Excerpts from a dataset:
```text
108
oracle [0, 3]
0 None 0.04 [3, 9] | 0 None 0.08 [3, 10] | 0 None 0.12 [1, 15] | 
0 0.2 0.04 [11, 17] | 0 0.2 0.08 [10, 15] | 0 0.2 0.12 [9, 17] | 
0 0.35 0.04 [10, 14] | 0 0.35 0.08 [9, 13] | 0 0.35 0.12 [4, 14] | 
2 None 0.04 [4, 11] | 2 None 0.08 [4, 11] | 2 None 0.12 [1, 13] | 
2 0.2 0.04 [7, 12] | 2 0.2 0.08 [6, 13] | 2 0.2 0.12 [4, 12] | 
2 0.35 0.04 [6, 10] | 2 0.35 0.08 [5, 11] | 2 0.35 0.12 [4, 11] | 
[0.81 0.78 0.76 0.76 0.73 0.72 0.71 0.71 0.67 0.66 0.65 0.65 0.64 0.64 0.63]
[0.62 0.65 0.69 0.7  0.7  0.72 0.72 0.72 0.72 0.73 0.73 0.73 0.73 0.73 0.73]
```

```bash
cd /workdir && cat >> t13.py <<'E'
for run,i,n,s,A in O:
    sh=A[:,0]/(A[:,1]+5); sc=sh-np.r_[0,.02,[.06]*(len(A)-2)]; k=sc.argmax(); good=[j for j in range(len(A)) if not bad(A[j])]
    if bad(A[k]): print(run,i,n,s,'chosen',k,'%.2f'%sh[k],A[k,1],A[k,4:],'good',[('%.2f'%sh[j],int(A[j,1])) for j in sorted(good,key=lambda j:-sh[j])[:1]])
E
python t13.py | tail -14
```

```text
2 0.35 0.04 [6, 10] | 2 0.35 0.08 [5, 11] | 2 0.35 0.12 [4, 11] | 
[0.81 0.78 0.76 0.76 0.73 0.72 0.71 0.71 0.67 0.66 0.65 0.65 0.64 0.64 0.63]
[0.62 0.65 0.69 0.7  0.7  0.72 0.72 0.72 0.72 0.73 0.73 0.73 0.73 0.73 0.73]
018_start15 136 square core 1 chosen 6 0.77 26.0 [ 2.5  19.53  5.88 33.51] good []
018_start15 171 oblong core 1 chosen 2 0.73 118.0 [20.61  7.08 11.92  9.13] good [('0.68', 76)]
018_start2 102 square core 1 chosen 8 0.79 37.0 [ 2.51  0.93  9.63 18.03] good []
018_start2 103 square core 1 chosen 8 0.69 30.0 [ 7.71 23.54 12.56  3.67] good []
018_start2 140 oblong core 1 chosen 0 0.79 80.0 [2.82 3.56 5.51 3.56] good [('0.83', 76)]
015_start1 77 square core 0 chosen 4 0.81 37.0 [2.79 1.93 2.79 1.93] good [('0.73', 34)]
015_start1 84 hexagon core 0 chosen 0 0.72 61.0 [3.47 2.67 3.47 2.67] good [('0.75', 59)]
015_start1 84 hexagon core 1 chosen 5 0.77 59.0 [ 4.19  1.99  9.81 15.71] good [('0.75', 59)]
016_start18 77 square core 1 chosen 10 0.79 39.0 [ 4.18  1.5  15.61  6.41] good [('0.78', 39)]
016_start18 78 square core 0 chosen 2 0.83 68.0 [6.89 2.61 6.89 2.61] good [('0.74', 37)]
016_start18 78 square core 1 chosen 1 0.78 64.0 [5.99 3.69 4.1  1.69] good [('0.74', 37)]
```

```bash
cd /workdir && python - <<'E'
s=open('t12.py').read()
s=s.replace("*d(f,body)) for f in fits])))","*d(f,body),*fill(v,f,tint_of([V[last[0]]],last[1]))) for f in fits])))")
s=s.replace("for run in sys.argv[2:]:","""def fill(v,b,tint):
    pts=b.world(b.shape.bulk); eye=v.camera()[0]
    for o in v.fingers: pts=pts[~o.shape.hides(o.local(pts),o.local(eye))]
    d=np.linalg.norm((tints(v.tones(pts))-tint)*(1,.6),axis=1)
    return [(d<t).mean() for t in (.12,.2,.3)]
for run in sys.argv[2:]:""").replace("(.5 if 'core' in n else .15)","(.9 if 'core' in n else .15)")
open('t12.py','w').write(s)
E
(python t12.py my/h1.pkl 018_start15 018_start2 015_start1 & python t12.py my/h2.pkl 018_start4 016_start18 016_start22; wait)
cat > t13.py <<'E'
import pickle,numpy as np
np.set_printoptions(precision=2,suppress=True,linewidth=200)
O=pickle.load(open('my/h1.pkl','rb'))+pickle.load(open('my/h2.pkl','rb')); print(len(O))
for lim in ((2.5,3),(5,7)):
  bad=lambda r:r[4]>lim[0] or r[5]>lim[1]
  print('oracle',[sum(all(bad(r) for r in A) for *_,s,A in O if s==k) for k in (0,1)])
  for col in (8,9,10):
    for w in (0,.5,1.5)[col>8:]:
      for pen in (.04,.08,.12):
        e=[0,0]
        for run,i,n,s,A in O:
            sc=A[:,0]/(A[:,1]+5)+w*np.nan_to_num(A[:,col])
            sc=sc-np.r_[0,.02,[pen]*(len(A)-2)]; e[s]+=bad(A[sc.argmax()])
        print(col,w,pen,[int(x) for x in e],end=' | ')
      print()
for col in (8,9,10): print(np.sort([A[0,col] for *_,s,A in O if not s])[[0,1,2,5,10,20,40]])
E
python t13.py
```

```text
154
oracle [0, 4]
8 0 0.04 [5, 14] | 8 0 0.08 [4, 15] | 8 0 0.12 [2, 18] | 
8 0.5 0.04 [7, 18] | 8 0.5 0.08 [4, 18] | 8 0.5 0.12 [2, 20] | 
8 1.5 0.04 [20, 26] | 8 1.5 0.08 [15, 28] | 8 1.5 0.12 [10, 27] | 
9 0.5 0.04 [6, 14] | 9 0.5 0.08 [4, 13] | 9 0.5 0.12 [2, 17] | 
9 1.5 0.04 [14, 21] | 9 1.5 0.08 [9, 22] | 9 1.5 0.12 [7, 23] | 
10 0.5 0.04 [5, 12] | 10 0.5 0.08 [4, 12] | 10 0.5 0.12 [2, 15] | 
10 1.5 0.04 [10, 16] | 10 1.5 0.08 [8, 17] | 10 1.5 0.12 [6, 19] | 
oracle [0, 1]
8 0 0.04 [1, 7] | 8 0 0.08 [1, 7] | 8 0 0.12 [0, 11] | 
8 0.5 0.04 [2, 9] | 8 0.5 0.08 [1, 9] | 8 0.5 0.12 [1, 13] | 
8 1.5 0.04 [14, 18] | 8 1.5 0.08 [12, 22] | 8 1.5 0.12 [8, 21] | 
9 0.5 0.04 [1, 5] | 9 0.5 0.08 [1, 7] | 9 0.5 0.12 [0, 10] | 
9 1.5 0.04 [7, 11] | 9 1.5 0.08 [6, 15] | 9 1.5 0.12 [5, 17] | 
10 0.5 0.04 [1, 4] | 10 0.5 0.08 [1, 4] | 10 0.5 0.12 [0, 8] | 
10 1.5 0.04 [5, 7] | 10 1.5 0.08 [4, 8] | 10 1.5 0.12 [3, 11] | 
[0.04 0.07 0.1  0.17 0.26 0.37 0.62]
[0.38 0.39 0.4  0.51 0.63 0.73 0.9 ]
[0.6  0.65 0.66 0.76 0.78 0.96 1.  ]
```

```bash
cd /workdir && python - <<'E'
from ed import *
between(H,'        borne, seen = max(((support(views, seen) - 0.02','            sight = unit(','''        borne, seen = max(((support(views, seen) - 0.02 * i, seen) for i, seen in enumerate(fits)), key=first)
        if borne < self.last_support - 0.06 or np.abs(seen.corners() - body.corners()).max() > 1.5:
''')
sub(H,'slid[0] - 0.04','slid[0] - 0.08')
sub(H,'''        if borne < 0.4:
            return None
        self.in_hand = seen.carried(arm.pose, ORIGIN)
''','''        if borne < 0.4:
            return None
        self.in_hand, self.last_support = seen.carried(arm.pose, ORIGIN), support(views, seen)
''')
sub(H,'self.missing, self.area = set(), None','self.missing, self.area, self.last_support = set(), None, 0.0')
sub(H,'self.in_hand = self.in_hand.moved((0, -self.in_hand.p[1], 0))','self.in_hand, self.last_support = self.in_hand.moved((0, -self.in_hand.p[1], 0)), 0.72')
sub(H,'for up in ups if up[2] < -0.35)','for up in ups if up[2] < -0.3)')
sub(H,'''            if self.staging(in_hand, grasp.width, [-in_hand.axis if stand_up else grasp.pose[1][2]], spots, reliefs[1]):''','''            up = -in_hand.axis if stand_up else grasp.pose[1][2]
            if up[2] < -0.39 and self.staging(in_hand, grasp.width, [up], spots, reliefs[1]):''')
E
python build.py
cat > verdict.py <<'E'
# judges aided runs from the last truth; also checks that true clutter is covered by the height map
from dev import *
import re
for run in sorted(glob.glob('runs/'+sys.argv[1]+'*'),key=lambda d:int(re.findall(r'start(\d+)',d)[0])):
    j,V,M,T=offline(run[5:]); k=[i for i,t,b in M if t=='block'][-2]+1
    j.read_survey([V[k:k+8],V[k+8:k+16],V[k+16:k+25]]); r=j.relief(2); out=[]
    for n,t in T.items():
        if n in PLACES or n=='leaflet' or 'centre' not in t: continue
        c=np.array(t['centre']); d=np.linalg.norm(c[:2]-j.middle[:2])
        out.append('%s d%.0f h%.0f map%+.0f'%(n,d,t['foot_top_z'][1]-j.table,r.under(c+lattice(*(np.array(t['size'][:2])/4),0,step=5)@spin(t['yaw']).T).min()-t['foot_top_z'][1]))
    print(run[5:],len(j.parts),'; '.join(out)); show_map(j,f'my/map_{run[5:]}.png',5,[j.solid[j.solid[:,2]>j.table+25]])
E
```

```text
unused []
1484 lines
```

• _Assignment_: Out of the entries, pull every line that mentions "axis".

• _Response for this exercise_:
    d=np.linalg.norm((tints(v.tones(pts))-tint)*(1,.6),axis=1)
sub(H,'''            if self.staging(in_hand, grasp.width, [-in_hand.axis if stand_up else grasp.pose[1][2]], spots, reliefs[1]):''','''            up = -in_hand.axis if stand_up else grasp.pose[1][2]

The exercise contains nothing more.